In circumstances where bodies are very old or have been exposed to harsh environmental factors, the DNA taken from the cell nucleus becomes unfit for use. Here comes the role of Mitochondrial DNA, which is the DNA whose genetic material is transmitted solely through the maternal line. The existence of this continuous chain of transmission makes it possible to trace kinship through the mother, even in severely damaged samples. Although this test does not offer absolute certainty like the nuclear DNA test, it becomes of great value when integrated with other methods.
Because the inheritance pattern in males is characterized by the presence of the Y chromosome, which is passed from father to son without significant changes across generations, the Y-chromosome test represents an additional tool to confirm kinship when both parties are male. However, since the Y chromosome is part of the other chromosomes, it does not have a special privilege in cases of DNA degradation, but it is important in paternity tests. Thus, these methods combine to form a cohesive network of biological evidence that courts may rely upon in the most difficult cases.

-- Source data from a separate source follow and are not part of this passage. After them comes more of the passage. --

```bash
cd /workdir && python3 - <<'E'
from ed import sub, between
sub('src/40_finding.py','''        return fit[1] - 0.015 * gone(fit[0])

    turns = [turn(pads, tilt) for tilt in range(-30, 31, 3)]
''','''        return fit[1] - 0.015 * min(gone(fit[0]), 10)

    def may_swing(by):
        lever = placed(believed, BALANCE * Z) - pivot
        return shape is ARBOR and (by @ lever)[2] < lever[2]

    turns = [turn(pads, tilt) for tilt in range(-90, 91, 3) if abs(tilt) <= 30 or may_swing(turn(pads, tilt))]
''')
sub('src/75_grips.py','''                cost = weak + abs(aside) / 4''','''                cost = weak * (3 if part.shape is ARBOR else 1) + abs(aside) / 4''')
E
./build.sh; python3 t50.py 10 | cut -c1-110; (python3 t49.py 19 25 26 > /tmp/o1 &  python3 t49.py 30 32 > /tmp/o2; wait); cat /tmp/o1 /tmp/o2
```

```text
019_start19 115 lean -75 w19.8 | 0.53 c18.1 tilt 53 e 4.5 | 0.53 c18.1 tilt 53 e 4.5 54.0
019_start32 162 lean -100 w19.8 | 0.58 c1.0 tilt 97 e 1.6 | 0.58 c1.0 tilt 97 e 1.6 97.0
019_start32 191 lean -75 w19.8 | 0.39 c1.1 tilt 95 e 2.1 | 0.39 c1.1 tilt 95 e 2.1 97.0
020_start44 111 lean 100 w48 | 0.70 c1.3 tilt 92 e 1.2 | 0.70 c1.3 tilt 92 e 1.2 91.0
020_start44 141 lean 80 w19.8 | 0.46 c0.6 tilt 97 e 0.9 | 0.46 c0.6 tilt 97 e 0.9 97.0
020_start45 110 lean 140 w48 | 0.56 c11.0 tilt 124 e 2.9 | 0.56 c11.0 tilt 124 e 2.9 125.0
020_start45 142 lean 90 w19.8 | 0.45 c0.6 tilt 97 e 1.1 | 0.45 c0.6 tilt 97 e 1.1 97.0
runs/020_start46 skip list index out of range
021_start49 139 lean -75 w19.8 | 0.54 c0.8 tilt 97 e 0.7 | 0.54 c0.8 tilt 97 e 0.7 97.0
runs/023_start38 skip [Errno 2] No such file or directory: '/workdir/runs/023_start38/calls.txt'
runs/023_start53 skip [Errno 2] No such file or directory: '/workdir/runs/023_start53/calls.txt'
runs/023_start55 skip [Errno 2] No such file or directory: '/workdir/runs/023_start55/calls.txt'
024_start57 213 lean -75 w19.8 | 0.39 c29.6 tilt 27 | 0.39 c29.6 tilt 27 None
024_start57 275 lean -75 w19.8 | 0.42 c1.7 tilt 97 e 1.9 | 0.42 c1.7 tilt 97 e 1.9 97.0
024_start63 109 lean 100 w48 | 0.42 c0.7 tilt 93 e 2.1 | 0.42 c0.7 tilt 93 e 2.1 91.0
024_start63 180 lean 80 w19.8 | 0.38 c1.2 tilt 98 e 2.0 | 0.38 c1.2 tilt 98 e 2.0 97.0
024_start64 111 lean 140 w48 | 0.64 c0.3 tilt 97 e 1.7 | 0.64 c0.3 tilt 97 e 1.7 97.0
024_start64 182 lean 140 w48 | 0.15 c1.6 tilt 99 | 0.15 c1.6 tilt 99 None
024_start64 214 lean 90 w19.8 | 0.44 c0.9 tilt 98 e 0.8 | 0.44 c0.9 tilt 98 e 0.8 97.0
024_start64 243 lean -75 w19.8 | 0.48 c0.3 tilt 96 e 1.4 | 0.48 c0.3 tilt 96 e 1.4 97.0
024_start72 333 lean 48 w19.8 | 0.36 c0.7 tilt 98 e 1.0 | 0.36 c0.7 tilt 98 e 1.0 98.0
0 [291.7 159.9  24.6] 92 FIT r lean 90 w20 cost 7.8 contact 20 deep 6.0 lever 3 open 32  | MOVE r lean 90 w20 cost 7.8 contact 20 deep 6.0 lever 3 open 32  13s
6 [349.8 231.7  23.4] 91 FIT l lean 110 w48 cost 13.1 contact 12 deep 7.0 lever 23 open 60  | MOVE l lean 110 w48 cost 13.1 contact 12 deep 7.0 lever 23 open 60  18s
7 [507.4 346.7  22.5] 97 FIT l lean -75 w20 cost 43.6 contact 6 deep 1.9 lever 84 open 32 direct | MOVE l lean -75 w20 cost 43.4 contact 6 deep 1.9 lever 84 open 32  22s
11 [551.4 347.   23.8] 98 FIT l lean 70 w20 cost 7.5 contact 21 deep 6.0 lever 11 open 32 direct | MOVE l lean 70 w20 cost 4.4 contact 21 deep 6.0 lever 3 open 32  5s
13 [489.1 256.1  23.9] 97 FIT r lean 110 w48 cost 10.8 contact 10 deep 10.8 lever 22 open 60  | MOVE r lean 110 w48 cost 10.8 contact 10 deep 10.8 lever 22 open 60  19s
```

What makes DNA profiling most decisive today is that it does not require a complete body or tissue from a living organism; a small part of a sound bone, a single undamaged tooth, or even a hair follicle preserved within the humidity of clothing is sufficient. When DNA quality deteriorates due to time or environment, modern laboratories combine more than one test at the same time to reach a single reliable result. In many cases, using Autosomal DNA, Mitochondrial DNA, and Y-chromosome tests together is the solution that restores the truth to its place.[3]
Hence comes the importance of the decision issued by the Federal Court of Cassation in the lawsuit we mentioned at the beginning. It was not merely a correction of an erroneous ruling, but an acknowledgement that justice today cannot be dispensed in isolation from science, and that modern genetic tools have become part of the tools of the judiciary itself. A man may be without legal lineage for all the years of his life, only for a single bone—preserved from the body of a man who died 18 years ago—to reveal the full truth and finally bring him justice.
Thus, we confirm that science and law are no longer separate fields, but have become partners in establishing the truth. In a world where genetic evidence intersects with legal presumptions, the conclusion becomes clear: as long as a analyzable sample exists, DNA is capable of revealing the truth, no matter how much time has passed, and no matter how the narratives change.
References [1] Federal Court of Cassation Decision No. 9105/Personal Status and Personal Materials Body/2025. [2] Dr. Salem Khamis Ali Al-Dhanhani – The Authority of DNA Profiling in Criminal Proof, 1st Edition, National Center for Legal Publications, Cairo, 2014, p. 141. [3] Robert C. Shaler – Crime Scene Forensics: A Scientific Method Approach, CRC Press, USA, 2012, p. 420.